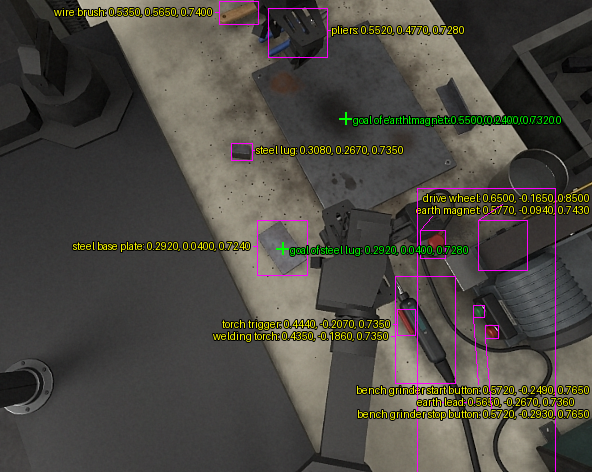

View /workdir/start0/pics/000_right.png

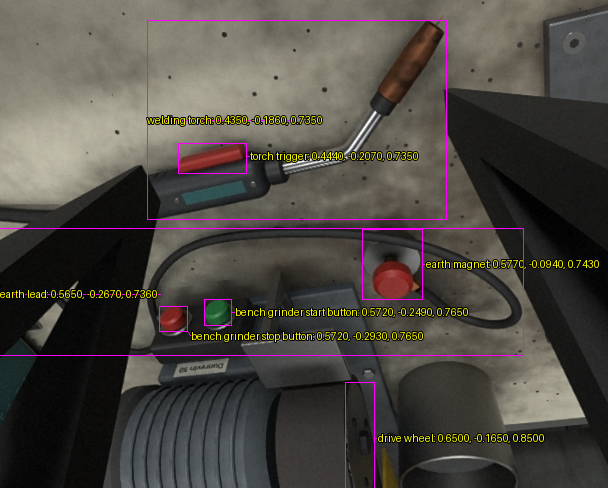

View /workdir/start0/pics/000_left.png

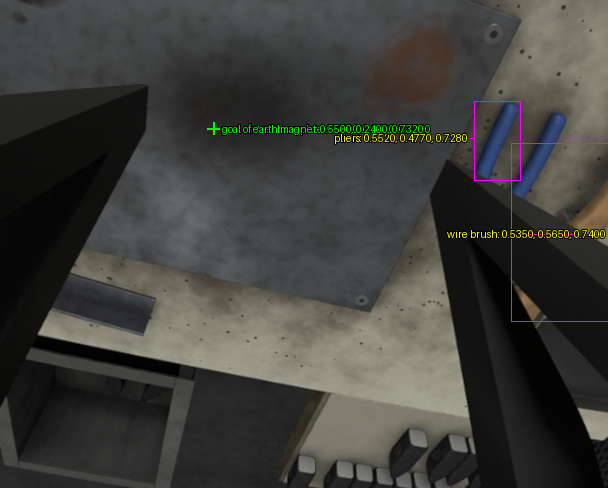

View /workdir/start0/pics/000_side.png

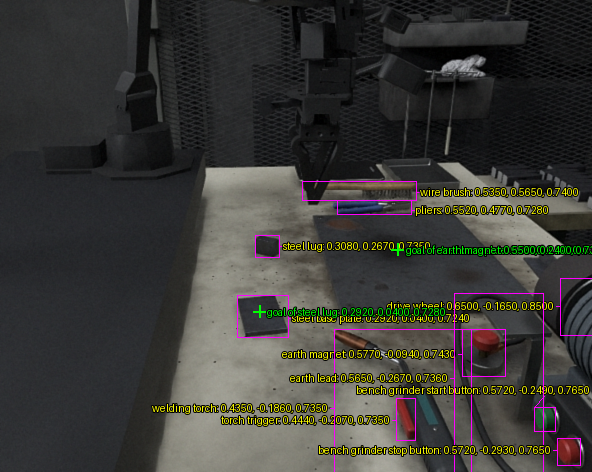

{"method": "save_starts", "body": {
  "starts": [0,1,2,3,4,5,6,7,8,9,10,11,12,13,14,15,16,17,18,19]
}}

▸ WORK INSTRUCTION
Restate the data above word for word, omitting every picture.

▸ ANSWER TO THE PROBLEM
View /workdir/start0/pics/000_right.png


View /workdir/start0/pics/000_left.png


View /workdir/start0/pics/000_side.png


{"method": "save_starts", "body": {
  "starts": [0,1,2,3,4,5,6,7,8,9,10,11,12,13,14,15,16,17,18,19]
}}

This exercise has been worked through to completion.